2. Process according to claim 1 characterized by said mixture containing 70% by mass of PLA.

3. Procedure according to claim 1 characterized by said mixture containing 30% by mass of an aliphatic and/or aromatic polyester and other agents.

4. Raffia-tape-type product characterized by being obtained from the formulation obtained in claim 1, and having a yield from 50 to 3,000 m/kg, a meterage from 321 to 1063.0 m/kg, an ultimate tensile strength from 13.6 to 75.0 kgf, an elongation from 6.1% to 20.2% and a tenacity from 0.0015146 to 0.0081931 gf/(m/kg).

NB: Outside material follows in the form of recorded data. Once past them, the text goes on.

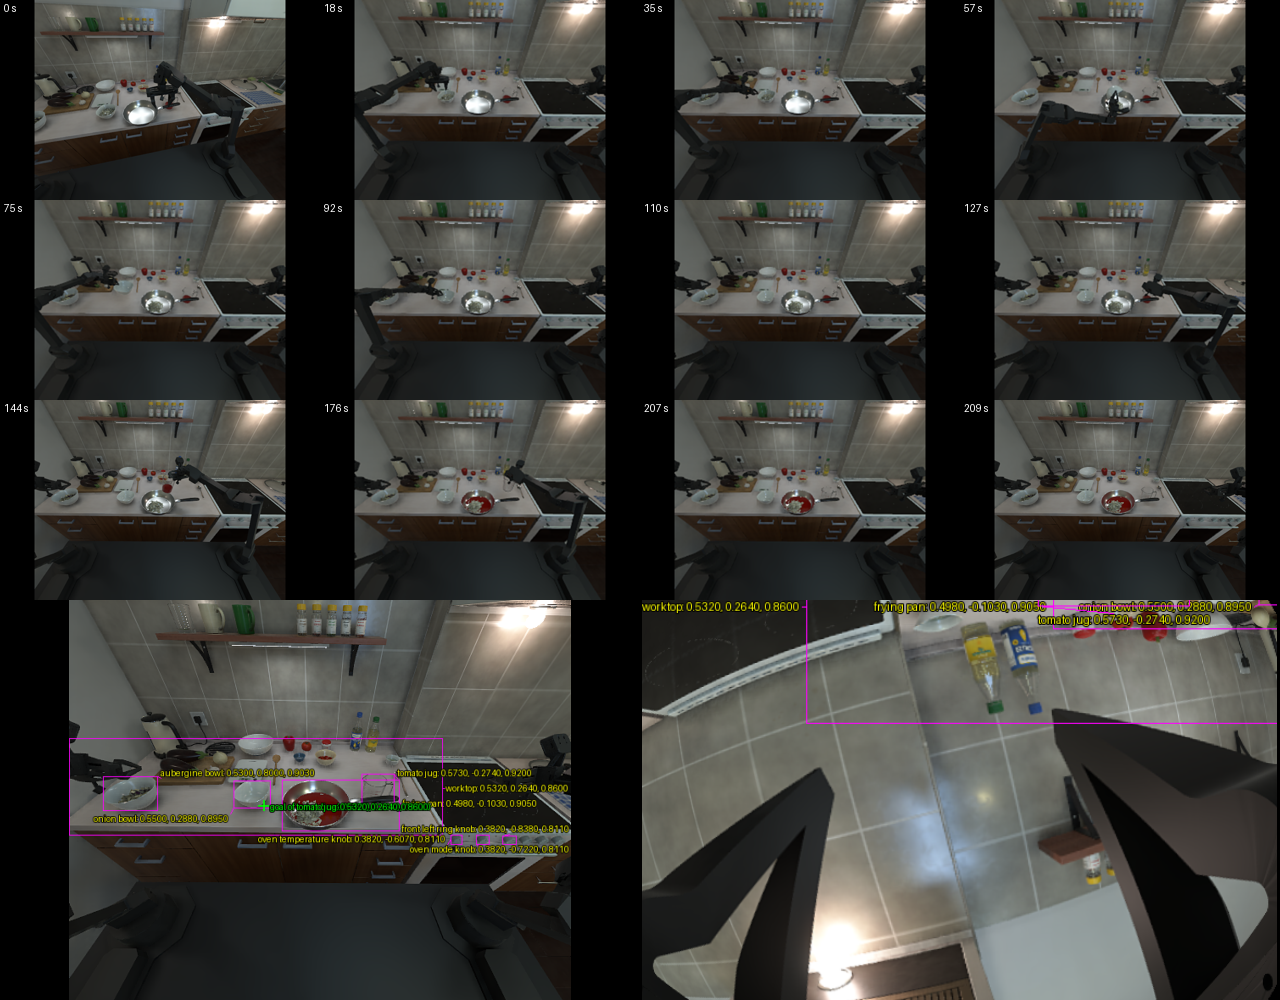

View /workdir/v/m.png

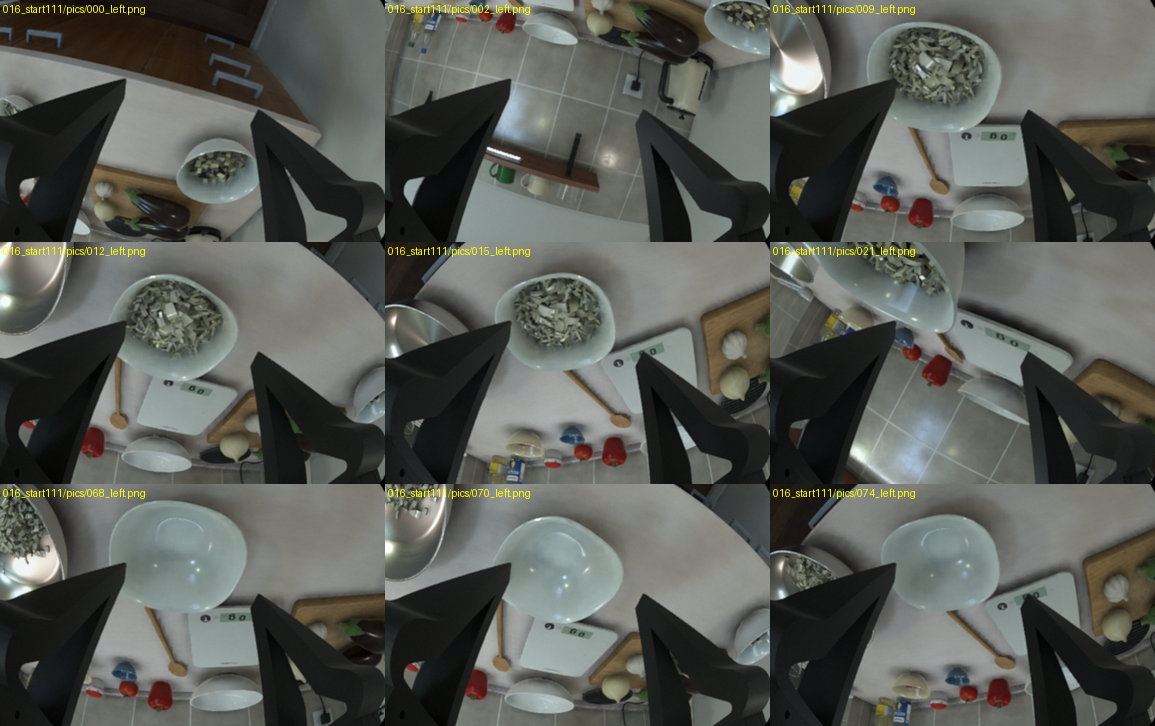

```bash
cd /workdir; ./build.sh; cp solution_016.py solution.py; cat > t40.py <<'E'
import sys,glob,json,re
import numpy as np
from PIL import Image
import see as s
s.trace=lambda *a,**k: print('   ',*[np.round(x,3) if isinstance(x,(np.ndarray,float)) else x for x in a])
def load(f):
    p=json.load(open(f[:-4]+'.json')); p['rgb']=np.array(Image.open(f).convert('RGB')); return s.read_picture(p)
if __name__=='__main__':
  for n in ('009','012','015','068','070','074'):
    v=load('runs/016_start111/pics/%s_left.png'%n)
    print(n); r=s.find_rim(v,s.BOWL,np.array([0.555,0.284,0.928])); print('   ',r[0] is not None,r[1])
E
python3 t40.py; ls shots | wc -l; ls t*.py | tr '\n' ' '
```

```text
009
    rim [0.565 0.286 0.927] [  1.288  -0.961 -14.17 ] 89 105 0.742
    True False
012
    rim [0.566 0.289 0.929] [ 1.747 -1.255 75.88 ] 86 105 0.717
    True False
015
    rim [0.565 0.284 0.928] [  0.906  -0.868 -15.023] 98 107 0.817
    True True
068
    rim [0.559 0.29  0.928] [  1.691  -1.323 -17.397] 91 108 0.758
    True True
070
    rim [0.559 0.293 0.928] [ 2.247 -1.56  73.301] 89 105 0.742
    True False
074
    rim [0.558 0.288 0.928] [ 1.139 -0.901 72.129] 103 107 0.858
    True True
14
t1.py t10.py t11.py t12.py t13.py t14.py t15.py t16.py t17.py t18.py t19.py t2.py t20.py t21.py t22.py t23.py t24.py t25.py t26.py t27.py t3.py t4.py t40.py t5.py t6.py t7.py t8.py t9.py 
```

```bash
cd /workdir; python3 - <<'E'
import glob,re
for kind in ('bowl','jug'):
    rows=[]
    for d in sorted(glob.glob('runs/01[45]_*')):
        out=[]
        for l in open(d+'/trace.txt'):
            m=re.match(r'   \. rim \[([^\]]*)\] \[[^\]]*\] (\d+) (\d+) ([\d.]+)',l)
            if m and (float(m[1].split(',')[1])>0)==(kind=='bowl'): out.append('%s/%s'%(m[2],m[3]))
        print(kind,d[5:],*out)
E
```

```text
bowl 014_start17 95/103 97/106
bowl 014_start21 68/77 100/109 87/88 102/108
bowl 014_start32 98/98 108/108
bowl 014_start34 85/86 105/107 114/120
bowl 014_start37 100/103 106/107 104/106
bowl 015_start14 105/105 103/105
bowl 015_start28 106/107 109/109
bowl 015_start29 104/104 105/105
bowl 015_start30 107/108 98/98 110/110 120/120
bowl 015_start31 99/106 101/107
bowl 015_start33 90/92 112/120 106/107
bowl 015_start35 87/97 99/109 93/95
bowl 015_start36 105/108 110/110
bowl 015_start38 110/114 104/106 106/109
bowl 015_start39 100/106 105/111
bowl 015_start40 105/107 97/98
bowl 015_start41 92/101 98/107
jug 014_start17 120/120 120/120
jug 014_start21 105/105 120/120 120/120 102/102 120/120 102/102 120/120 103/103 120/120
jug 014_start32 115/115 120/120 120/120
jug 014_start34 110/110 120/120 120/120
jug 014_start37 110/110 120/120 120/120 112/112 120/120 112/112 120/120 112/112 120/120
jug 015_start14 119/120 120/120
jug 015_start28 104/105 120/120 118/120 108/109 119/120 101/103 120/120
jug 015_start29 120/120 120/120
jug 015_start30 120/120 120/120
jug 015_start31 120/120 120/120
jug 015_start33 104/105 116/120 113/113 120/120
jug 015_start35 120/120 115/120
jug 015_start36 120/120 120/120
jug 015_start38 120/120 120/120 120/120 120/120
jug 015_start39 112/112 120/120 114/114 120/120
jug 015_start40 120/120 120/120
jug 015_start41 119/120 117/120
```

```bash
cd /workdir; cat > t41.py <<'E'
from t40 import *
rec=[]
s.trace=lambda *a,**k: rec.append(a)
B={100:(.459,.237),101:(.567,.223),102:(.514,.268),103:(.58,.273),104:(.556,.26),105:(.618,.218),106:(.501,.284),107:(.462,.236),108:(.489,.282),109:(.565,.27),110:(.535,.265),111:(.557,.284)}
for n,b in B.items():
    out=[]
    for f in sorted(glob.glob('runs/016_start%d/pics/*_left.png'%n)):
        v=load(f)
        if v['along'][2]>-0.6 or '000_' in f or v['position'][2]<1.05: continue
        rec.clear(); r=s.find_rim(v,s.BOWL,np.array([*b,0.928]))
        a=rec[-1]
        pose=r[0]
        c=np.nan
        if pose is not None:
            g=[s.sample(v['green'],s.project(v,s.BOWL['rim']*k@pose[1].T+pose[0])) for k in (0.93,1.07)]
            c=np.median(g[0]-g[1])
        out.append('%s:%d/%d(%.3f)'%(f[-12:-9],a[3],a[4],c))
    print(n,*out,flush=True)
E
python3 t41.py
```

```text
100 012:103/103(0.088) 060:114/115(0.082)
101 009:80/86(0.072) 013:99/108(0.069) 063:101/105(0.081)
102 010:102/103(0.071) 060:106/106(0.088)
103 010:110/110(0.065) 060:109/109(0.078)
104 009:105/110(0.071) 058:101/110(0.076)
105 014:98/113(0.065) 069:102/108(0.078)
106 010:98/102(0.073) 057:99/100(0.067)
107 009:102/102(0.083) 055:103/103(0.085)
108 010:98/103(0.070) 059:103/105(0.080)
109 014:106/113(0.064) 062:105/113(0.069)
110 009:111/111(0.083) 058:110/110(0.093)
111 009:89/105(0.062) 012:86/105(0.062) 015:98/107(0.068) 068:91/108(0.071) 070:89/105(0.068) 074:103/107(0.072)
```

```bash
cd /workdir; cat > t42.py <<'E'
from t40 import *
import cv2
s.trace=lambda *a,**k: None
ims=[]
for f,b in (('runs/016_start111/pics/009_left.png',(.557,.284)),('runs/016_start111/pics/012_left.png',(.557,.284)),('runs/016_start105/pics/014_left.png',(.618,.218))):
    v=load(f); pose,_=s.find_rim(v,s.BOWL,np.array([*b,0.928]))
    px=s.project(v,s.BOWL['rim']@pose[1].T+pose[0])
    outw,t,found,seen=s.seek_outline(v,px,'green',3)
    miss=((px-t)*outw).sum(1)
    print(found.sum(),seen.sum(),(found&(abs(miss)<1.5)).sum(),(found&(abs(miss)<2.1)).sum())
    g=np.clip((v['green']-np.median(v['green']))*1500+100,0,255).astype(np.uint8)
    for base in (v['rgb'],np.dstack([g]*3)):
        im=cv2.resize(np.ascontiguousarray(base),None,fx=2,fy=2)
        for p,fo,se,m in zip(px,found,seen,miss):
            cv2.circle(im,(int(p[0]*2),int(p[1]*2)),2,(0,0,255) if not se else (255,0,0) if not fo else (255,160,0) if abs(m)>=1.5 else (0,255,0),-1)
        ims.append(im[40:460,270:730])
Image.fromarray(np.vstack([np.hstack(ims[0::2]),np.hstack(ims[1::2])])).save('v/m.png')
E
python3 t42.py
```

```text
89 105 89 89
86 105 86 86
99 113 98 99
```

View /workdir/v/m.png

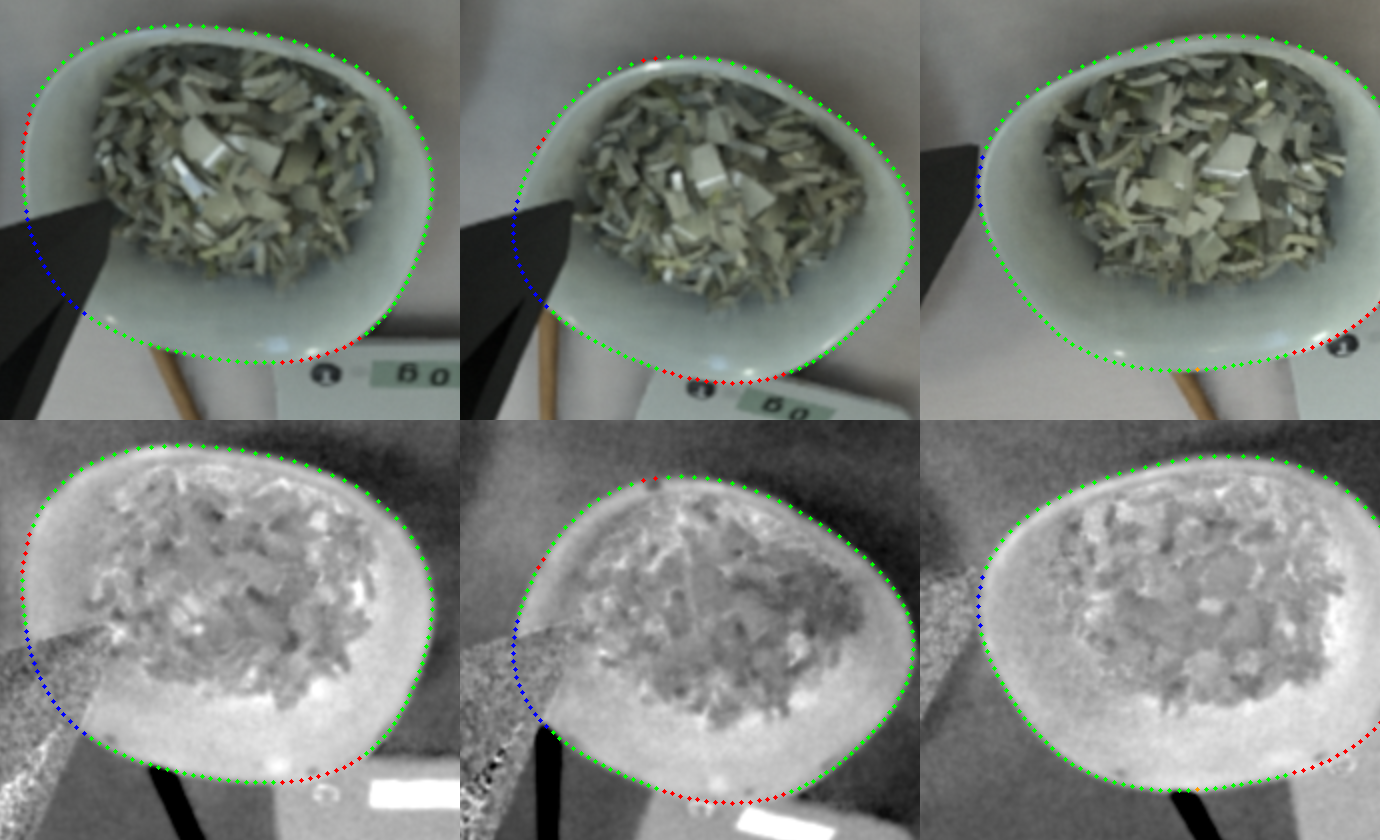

5. Process for the production of the raffia-tape-type product claimed in claim 4, characterized by comprising the following steps: a) Feeding of the film obtained with the granulated plasticizing formulation of claim 5 in a flat-lip extruder with an extrusion temperature of 135° C. to 190° C.,b) Heat treatment of the film with a temperature of 95° C. to 115° C.,c) Elongation of the film, with an elongation ratio of 1:5 to 1:10, preferably 1:6,d) Division of the film into several tapes,e) Fibrillation of the tapes in a fibrillator,f) Collection of the tape in reels.

6. Monofilament-type product characterized by being obtained from the formulation obtained in claim 1.

7. Product according to claim 6, characterized by having a yield from 3.000 to 60.000 m/kg.

8. Process for the production of the monofilament-type product claimed in claim 6, characterized by comprising the following steps: a) Feeding of the monofilament obtained with the granulated plasticizing formulation of claim 5 in a monofilament extruder in a spinneret with an extrusion temperature of 135° C. to 180° C.;b) Wet heat treatment of the monofilament, with a temperature of 85° C. to 105° C., preferably 95° C., followed by a second dry heat treatment, with a temperature of 100° C. to 120° C., preferably 112° C., between drawing rollers;c) Monofilament elongation, in an elongation ratio of 1:5 to 1:12, preferably 1:7;d) Collection of the monofilament in reels.

9. Use of a product, as defined in claim 4, characterized by its use in the manufacturing of, for example, but not limited to, yarns, ropes, meshes, and nets.

10. Use of a product, as defined in claim 6, characterized by its use in the manufacturing of, for example, but not limited to, yarns, ropes, meshes, and nets.